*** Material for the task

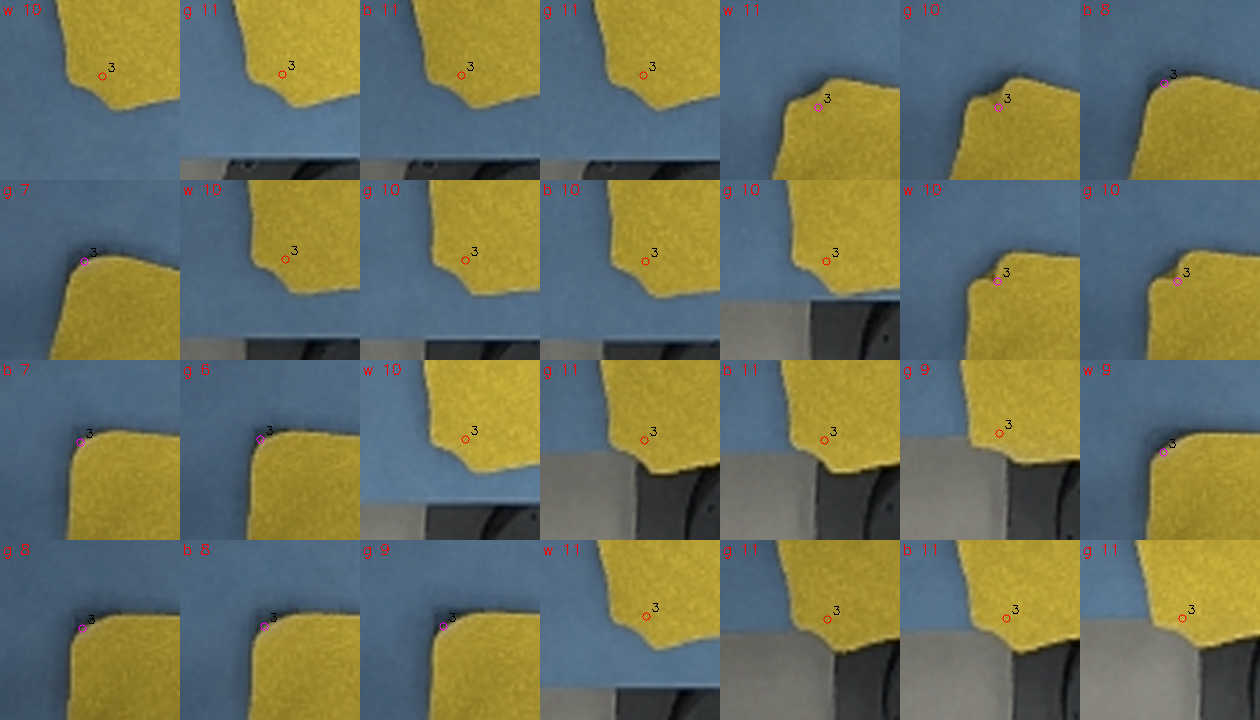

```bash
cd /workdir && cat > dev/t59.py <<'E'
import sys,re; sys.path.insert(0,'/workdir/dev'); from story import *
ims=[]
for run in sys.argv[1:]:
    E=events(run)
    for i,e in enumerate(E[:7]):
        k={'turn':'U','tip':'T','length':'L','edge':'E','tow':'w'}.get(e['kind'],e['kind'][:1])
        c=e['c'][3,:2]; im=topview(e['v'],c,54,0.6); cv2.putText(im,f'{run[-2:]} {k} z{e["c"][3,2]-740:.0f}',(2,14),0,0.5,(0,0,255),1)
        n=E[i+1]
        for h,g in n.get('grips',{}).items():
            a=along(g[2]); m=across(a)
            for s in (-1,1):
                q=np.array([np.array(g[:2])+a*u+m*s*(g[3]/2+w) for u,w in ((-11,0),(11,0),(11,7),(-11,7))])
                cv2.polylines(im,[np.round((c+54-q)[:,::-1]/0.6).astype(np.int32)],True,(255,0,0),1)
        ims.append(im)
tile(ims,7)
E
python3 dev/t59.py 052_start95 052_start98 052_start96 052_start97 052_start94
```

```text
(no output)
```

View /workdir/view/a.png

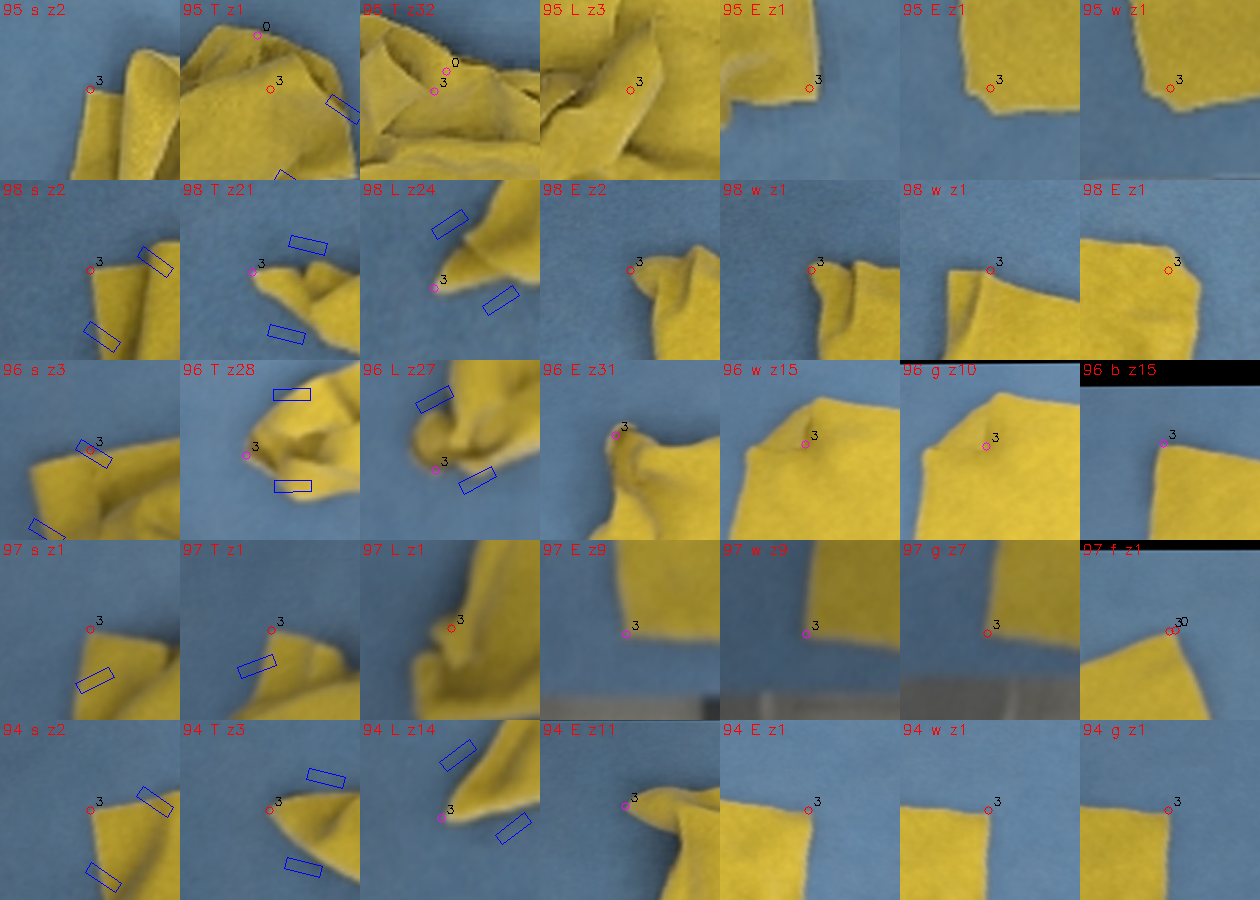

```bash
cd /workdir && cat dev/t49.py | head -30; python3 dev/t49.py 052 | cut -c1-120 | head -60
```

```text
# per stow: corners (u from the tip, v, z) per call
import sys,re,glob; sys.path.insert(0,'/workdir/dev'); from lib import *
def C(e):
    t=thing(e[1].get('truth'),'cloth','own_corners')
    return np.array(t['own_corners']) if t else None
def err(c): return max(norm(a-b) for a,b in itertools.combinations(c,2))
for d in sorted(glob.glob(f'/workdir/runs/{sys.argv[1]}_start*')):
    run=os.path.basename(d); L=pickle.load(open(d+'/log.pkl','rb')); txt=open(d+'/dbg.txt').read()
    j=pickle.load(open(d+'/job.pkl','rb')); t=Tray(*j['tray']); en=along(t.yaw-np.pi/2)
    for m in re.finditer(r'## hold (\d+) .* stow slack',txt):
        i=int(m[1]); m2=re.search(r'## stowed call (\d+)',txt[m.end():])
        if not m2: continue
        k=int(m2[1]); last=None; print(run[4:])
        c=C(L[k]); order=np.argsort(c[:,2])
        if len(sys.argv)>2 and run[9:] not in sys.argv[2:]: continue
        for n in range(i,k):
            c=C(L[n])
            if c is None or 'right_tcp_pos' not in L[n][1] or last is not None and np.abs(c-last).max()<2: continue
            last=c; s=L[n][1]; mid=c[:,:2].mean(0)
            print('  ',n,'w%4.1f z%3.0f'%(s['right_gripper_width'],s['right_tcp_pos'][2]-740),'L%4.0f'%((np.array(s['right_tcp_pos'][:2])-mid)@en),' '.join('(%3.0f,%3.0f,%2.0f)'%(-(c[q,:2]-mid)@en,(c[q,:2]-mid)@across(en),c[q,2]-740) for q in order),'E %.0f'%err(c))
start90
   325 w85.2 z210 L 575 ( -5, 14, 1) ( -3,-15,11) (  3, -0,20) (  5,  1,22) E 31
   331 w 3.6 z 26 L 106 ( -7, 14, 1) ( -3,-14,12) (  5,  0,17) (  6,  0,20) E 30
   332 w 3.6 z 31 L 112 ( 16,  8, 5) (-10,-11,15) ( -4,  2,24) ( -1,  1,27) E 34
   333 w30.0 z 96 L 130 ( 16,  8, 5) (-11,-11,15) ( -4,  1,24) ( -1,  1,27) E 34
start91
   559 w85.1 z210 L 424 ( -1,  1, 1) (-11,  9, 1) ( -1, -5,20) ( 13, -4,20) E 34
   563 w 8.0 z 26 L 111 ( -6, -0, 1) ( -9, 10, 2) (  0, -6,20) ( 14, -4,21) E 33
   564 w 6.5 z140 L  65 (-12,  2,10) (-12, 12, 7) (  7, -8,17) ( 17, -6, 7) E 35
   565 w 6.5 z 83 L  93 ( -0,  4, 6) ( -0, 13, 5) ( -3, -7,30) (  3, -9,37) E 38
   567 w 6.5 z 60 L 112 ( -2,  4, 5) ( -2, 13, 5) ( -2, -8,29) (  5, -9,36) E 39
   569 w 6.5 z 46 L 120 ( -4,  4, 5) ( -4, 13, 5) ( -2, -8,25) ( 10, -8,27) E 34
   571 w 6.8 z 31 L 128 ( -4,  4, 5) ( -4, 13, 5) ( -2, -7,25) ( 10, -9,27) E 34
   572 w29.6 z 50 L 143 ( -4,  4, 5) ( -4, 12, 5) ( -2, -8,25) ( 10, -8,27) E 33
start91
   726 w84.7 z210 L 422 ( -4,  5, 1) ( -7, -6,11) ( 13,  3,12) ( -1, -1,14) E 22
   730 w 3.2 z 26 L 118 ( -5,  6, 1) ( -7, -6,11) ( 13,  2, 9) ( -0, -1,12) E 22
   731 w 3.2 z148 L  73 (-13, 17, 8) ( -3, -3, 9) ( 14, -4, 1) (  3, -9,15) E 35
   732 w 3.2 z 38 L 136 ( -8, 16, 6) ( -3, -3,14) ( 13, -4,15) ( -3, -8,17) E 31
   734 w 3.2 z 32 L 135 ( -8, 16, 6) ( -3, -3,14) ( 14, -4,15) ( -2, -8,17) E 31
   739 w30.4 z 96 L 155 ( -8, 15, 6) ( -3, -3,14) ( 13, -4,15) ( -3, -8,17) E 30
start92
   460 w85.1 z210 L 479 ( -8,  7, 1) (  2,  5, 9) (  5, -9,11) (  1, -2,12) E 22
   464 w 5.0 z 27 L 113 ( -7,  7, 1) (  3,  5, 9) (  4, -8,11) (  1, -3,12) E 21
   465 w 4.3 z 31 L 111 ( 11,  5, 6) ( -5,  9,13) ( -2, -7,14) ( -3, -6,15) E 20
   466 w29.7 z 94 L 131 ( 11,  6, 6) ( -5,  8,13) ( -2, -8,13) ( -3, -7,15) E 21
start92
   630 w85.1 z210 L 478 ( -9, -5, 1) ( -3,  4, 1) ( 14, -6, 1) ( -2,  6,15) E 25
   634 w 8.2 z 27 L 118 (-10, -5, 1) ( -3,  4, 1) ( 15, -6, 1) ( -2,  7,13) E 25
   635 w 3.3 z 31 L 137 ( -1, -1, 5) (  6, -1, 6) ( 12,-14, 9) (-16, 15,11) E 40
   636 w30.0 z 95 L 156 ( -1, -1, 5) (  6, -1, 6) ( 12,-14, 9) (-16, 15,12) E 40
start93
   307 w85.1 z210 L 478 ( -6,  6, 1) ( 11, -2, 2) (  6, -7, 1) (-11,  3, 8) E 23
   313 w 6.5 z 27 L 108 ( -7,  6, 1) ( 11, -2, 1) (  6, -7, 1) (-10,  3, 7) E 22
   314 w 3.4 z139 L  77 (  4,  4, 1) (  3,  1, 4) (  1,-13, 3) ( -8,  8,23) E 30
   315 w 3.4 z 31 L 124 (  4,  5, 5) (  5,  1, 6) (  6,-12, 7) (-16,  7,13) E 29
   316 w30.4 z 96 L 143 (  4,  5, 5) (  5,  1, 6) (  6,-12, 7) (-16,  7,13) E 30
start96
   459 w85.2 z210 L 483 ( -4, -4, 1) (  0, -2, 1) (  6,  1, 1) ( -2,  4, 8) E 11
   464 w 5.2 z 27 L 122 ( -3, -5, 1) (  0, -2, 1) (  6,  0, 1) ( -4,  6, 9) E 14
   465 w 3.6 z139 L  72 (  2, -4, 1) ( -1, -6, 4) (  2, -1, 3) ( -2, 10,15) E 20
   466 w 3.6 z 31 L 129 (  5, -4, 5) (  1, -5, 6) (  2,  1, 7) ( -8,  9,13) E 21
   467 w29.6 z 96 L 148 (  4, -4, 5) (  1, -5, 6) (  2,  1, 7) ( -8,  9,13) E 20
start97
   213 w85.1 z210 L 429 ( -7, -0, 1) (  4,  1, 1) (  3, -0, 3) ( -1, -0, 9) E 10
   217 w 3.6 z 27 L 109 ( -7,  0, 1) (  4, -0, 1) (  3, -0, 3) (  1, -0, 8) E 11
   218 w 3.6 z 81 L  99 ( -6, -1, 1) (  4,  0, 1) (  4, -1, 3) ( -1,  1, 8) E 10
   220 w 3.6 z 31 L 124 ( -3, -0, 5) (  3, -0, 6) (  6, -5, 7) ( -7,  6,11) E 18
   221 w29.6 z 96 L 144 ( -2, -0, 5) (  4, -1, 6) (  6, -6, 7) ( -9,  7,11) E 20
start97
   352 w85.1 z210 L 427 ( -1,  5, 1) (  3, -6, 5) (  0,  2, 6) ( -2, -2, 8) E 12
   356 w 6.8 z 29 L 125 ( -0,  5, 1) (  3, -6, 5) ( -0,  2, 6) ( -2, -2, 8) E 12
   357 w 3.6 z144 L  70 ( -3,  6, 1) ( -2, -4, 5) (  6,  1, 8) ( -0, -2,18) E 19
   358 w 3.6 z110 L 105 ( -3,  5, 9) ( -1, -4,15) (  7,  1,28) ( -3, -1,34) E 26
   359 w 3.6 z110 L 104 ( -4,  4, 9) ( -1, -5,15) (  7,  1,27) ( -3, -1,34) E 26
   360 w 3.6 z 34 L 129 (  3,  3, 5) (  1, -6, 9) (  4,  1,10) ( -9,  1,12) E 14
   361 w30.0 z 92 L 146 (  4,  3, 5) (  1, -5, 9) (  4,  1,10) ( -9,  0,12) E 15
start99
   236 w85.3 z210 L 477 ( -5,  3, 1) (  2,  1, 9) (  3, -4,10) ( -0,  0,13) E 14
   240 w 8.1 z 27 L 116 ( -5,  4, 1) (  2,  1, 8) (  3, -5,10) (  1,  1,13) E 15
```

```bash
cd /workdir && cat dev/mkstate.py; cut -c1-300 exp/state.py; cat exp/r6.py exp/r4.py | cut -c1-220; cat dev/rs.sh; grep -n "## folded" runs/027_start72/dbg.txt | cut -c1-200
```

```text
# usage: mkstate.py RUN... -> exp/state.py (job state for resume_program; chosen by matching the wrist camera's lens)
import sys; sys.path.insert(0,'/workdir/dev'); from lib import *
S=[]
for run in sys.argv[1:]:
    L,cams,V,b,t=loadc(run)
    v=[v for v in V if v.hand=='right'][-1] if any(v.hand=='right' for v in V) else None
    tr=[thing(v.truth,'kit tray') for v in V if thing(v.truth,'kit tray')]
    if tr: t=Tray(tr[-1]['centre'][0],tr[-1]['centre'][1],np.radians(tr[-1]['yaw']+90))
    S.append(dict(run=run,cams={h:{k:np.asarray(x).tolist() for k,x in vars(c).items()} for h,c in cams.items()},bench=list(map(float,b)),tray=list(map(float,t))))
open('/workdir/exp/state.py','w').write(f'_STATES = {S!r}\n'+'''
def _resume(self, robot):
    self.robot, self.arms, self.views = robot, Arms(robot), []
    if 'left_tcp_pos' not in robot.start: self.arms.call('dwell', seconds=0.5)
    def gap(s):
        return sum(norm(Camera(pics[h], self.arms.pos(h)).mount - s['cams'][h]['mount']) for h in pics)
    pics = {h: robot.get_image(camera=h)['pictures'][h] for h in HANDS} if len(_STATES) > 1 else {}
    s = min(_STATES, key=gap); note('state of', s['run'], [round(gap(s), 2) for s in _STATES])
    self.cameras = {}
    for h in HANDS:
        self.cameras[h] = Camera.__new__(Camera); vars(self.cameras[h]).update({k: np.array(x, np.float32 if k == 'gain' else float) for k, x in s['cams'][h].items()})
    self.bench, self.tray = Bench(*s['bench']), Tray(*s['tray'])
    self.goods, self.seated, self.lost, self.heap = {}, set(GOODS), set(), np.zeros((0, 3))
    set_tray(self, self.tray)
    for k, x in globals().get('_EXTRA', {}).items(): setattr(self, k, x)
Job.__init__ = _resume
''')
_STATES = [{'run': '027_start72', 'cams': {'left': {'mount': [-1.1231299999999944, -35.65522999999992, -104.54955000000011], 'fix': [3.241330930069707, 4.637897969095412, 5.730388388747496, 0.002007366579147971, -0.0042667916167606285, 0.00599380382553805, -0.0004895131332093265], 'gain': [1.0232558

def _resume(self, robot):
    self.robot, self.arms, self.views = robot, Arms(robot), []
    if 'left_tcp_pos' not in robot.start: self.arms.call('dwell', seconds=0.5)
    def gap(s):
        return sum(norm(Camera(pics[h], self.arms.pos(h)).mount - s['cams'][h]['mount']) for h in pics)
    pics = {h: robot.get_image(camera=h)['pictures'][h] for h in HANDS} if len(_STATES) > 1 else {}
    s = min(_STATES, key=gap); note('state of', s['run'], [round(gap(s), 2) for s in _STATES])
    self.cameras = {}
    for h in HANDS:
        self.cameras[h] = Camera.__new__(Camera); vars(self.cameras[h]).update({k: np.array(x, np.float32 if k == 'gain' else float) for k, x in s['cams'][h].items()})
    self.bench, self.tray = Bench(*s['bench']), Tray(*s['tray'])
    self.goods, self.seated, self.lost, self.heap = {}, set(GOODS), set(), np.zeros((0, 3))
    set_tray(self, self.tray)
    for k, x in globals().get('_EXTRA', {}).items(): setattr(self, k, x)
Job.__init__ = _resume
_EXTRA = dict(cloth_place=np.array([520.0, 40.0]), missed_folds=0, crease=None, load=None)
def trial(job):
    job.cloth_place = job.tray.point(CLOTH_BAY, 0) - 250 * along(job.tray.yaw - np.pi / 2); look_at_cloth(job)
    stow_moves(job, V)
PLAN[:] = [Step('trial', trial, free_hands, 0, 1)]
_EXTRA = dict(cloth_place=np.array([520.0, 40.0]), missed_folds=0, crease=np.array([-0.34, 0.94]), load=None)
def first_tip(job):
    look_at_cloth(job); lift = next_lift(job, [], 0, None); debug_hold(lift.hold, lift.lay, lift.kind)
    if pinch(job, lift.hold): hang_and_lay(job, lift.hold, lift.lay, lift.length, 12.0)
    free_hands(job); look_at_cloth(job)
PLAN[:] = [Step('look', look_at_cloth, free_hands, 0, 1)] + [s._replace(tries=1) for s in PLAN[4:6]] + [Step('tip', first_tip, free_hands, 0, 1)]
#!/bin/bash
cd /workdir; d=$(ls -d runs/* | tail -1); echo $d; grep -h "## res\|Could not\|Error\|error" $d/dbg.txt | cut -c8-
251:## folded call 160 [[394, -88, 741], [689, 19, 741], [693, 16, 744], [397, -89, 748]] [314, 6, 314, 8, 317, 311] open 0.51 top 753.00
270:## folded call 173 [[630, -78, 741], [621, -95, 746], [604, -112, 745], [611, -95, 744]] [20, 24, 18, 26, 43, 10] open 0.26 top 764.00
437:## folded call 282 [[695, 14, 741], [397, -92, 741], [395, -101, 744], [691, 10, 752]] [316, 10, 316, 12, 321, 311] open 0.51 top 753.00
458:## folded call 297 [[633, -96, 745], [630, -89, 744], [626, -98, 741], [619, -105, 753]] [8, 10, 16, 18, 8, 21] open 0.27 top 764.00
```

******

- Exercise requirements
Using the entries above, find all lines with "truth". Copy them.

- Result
    t=thing(e[1].get('truth'),'cloth','own_corners')
    tr=[thing(v.truth,'kit tray') for v in V if thing(v.truth,'kit tray')]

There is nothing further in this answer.